Но спустя час, пока он давал парикмахеру распоряжения относительно своего «ежика», чтобы не растрепаться в вагоне, мысли его снова обратились к недавнему сновидению; он вновь увидел все то, что во сне было так близко, — бледность Одетты, ее ввалившиеся щеки, осунувшееся лицо, синеву под глазами, — все это он перестал замечать с первых же дней их связи, пока испытывал к ней непрестанную нежность, и упорная любовь к Одетте надолго вытеснила из памяти первое впечатление о ней, а теперь, вероятно, пока он спал, память доискалась до точных ощущений той начальной поры. И с грубоватостью, которая накатывала на него, когда он не чувствовал себя несчастным, и сразу делала его хуже, черствее, безнравственнее, он про себя воскликнул: «Подумать только: загубил годы жизни, хотел умереть, сгорал от любви — к кому? она мне и не нравилась даже, это не мой тип!»

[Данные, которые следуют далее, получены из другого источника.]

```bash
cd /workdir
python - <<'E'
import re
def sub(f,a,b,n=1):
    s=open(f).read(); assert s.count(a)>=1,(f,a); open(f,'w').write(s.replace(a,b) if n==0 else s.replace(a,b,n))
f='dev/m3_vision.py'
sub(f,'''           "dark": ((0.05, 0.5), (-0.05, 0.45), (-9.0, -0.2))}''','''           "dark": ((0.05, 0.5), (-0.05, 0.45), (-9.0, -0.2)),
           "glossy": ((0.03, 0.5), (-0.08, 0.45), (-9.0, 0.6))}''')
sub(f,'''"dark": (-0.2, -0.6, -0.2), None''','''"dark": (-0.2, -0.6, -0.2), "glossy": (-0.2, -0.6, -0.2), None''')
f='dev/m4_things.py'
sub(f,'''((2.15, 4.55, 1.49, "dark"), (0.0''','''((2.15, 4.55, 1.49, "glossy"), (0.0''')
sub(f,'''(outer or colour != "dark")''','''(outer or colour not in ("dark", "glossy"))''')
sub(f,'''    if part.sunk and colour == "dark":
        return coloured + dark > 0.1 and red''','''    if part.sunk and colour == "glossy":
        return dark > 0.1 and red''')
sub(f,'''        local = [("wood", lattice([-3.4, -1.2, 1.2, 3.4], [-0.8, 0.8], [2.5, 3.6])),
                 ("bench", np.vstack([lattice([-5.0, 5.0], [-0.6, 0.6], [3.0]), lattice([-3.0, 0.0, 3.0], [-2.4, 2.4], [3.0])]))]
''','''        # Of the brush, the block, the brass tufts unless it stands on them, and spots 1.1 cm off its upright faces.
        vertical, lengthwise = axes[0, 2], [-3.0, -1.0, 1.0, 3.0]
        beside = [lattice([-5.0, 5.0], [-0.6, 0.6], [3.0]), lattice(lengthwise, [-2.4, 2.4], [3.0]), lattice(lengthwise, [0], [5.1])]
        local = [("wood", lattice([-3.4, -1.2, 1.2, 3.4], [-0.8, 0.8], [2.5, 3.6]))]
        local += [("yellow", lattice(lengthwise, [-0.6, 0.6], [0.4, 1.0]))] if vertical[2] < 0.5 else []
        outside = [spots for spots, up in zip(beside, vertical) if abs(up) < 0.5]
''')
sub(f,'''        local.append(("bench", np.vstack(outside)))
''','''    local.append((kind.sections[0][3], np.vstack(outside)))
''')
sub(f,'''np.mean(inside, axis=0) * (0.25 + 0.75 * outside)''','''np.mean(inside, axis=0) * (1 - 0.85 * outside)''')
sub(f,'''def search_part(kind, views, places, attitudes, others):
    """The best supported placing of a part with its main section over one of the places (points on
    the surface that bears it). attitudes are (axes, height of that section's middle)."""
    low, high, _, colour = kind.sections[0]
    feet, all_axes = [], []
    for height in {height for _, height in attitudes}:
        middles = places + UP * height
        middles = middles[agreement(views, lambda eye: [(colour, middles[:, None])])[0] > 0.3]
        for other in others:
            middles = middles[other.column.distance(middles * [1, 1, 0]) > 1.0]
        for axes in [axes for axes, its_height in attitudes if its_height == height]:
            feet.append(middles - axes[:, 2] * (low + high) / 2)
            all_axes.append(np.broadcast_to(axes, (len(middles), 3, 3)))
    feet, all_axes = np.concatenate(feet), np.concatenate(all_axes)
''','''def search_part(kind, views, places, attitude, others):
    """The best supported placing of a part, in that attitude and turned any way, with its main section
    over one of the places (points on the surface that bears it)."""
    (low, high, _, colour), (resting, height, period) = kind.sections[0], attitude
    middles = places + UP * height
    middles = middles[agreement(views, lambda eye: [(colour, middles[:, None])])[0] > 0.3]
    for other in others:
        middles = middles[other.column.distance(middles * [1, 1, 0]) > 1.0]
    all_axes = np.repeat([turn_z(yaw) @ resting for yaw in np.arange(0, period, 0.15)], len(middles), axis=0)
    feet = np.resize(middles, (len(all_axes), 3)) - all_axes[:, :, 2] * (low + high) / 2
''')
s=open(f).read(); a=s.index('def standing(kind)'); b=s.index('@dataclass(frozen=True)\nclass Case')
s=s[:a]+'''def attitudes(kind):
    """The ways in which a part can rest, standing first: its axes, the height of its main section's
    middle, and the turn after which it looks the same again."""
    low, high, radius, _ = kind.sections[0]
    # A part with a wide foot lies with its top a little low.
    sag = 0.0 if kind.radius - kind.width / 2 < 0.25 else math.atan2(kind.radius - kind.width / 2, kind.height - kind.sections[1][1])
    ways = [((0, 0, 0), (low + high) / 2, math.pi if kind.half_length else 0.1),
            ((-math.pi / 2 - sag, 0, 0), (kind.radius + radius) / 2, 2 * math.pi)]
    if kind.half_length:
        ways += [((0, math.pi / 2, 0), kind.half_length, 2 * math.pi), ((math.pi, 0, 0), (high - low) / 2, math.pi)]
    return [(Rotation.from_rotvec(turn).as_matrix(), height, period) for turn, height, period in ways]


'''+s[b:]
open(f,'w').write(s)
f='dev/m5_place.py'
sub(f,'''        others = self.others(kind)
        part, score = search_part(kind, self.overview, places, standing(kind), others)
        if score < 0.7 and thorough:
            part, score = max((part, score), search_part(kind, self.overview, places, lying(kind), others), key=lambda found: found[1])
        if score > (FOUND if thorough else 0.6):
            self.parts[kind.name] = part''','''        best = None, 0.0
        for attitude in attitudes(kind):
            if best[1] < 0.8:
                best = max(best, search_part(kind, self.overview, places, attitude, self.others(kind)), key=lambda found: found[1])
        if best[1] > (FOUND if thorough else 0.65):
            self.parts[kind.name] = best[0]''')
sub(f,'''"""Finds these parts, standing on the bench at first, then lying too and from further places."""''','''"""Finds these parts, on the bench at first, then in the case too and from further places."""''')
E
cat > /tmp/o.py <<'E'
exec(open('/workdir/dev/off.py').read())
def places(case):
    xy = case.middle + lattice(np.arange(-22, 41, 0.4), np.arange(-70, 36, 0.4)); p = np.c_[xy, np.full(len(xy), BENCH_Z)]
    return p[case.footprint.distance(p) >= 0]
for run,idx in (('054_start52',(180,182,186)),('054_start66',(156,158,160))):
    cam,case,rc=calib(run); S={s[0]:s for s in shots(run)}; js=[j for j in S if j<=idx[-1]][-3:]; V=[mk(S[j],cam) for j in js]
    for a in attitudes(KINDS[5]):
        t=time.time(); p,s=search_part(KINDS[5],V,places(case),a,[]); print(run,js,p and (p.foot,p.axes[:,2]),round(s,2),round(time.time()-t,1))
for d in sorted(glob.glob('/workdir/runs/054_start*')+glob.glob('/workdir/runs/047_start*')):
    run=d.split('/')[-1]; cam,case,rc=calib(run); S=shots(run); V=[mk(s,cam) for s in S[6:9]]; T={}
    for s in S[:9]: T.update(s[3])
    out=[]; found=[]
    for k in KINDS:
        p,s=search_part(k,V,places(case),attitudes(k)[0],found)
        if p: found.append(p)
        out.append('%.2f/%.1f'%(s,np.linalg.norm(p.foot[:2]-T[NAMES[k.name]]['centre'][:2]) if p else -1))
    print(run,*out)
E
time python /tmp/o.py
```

Из всех комнат, возникавших обычно перед моим мысленным взором во время бессонницы, номер в Гранд-отеле на взморье в Бальбеке меньше всего был похож на комбрейские спальни, насыщенные цветочной пыльцой, пропитанные рассыпчатым, съедобным и смиренным духом; стены в этом номере, крашенные эмалевой краской, были словно гладкие бортики бассейна, полного голубизны: в них плескался чистый, лазурный и соленый воздух. Баварский декоратор, которому доверили обустройство отеля, все комнаты отделал по-разному, и в той, что досталась мне, вдоль трех стен тянулись низкие застекленные книжные шкафы; в стеклах отражался то один, то другой постоянно меняющийся кусок моря, и всё вместе — чего декоратор не предусмотрел — сливалось в единый фриз, составленный из светлых морских пейзажей, перемежавшихся панелями красного дерева. Поэтому вся комната напоминала одну из образцовых спален с мебельной выставки «modern style», украшенных живописью, предназначенной услаждать взор постояльца, причем сюжеты картин должны быть связаны с местностью, где расположен дом.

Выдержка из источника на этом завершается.